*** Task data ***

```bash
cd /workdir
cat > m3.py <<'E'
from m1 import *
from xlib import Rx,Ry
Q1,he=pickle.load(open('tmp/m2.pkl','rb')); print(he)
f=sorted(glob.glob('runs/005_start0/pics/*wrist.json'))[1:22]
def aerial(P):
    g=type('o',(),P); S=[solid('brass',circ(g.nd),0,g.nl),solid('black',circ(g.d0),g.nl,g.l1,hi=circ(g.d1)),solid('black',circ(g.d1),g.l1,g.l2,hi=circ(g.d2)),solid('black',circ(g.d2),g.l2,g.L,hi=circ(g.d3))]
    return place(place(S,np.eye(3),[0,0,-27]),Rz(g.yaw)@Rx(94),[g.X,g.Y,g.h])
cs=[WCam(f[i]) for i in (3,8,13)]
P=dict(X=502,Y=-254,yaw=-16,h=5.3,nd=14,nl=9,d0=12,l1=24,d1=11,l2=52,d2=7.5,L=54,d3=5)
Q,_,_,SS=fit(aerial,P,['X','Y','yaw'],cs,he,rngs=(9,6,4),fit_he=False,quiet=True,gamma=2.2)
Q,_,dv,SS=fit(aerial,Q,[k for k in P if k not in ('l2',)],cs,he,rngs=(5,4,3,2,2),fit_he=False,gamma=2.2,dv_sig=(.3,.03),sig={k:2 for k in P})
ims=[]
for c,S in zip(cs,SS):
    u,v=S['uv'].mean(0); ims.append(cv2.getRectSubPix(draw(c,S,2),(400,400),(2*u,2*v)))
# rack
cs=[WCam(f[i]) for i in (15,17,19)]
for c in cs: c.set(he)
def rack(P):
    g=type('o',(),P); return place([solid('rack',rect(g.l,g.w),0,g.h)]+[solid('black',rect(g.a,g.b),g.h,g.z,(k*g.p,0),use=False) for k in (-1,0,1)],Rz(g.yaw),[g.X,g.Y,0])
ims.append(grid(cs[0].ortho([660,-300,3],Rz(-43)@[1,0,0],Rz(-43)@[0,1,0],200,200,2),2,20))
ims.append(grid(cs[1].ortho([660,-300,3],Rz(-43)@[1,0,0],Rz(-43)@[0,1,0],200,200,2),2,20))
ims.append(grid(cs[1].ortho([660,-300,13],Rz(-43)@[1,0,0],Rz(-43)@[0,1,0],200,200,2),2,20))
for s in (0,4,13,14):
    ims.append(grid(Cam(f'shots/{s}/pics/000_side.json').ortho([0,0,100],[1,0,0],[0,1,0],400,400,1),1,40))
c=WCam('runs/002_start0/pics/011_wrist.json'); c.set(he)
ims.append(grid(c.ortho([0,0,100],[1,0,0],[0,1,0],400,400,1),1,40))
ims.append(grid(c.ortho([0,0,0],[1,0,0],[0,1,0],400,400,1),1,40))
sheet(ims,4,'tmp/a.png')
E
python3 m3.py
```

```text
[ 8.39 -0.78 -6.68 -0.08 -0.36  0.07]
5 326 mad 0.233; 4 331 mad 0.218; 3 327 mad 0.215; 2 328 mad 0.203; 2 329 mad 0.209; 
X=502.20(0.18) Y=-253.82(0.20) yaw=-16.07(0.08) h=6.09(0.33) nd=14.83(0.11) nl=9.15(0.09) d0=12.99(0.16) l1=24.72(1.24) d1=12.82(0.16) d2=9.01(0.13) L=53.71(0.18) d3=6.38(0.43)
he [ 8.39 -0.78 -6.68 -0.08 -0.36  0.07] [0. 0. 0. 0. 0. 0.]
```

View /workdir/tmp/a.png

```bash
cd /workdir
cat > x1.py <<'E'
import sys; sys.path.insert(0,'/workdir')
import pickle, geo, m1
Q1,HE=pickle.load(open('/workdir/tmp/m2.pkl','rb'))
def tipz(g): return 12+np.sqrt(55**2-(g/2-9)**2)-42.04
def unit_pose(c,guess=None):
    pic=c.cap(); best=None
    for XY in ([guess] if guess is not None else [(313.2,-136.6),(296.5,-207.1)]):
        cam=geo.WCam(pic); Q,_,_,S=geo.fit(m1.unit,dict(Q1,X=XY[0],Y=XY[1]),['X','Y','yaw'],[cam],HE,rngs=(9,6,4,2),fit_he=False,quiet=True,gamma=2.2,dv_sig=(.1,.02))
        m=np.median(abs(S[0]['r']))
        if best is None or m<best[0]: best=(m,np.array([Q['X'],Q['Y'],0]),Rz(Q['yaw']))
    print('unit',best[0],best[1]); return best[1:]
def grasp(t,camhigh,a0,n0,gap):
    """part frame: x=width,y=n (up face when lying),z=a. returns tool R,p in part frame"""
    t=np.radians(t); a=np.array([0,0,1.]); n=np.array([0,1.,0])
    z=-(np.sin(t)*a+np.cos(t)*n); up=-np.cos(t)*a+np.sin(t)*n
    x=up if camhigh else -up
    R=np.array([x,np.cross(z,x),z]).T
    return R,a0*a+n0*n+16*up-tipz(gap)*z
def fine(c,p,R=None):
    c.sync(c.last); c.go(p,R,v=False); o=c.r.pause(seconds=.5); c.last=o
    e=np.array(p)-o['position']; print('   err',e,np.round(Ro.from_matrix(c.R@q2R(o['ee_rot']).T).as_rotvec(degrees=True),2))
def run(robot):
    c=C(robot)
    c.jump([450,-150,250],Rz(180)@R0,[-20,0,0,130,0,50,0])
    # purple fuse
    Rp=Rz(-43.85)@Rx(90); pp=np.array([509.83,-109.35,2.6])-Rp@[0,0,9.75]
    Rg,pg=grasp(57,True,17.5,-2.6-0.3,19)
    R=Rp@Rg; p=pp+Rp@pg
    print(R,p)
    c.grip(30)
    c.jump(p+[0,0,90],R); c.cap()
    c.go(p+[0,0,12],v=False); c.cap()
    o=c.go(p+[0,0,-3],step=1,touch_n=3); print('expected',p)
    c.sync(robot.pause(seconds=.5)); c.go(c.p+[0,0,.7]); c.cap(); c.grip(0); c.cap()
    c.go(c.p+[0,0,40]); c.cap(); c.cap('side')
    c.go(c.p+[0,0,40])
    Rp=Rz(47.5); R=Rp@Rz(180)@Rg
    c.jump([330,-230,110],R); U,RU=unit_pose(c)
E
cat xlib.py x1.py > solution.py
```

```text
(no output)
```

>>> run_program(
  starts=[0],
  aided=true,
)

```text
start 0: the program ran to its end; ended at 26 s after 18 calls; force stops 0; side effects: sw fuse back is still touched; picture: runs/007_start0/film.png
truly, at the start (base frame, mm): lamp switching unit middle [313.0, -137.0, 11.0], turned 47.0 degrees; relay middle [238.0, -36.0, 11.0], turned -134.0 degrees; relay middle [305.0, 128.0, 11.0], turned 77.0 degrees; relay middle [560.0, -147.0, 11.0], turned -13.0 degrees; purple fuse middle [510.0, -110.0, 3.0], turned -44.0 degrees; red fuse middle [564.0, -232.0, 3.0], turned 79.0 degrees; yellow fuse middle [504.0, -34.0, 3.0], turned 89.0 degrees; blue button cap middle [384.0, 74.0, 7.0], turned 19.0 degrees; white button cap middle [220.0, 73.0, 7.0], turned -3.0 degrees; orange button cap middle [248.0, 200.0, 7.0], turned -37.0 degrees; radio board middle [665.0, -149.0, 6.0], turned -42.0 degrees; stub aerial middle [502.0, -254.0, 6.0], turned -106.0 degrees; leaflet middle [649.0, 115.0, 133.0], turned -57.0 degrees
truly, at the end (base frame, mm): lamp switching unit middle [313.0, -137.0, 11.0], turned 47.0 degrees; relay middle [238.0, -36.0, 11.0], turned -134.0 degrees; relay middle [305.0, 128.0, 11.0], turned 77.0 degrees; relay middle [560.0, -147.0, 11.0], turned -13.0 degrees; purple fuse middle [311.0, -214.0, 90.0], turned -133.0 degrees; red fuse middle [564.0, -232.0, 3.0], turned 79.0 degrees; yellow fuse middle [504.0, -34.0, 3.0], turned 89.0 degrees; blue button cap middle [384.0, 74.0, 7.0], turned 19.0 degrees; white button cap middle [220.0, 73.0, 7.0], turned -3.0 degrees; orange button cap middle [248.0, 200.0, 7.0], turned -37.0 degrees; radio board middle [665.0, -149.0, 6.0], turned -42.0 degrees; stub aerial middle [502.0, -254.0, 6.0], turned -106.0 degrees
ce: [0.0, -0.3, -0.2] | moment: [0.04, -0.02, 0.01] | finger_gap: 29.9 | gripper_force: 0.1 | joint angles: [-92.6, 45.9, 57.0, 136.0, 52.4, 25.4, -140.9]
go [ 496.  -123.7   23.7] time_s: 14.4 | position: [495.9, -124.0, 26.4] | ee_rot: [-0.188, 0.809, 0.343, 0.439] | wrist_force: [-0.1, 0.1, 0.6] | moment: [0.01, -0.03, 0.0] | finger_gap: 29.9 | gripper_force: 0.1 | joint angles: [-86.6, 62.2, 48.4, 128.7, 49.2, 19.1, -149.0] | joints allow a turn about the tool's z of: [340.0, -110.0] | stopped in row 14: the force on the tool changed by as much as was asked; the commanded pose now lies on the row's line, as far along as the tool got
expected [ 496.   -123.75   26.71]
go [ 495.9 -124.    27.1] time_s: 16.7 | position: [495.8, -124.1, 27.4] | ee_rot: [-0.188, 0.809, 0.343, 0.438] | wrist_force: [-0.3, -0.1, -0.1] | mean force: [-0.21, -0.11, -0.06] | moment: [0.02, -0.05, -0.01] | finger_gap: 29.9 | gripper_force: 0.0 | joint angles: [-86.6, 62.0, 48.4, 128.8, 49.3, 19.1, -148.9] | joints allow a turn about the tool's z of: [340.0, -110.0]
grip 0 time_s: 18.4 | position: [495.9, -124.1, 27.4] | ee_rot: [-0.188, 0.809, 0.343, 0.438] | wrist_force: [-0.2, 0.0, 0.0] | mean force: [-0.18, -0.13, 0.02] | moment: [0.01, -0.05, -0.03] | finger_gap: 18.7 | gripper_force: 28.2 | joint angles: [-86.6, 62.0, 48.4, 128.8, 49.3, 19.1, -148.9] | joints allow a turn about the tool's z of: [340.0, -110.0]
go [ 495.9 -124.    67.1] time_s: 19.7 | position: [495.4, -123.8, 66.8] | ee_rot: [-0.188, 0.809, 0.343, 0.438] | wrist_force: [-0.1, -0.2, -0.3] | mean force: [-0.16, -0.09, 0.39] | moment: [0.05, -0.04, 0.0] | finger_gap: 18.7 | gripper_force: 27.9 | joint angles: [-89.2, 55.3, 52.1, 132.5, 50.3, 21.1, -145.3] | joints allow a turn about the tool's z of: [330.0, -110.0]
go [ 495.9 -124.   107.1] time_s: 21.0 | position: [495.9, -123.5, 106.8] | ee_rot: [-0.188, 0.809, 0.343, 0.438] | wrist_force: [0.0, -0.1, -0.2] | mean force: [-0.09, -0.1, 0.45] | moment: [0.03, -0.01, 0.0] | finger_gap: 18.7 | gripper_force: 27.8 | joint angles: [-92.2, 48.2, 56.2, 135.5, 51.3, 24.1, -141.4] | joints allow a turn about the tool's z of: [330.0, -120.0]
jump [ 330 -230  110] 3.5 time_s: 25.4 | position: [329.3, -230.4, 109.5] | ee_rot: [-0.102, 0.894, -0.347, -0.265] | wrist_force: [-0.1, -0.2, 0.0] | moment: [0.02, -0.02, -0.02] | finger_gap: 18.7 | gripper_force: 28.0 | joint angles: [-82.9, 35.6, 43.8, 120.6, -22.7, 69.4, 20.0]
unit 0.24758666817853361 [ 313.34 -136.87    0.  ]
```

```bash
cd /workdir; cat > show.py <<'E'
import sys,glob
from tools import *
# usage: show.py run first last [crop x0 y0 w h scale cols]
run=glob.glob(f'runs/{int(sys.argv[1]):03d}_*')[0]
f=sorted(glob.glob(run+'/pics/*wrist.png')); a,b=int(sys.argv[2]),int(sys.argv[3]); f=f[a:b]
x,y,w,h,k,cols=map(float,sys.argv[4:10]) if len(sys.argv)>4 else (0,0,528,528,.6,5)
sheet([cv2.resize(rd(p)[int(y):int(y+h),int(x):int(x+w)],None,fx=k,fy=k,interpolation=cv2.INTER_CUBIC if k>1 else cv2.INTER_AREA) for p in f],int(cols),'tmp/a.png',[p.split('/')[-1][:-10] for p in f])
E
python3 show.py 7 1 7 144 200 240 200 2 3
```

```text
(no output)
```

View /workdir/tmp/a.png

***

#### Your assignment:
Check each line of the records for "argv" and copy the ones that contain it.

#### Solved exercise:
run=glob.glob(f'runs/{int(sys.argv[1]):03d}_*')[0]
f=sorted(glob.glob(run+'/pics/*wrist.png')); a,b=int(sys.argv[2]),int(sys.argv[3]); f=f[a:b]
x,y,w,h,k,cols=map(float,sys.argv[4:10]) if len(sys.argv)>4 else (0,0,528,528,.6,5)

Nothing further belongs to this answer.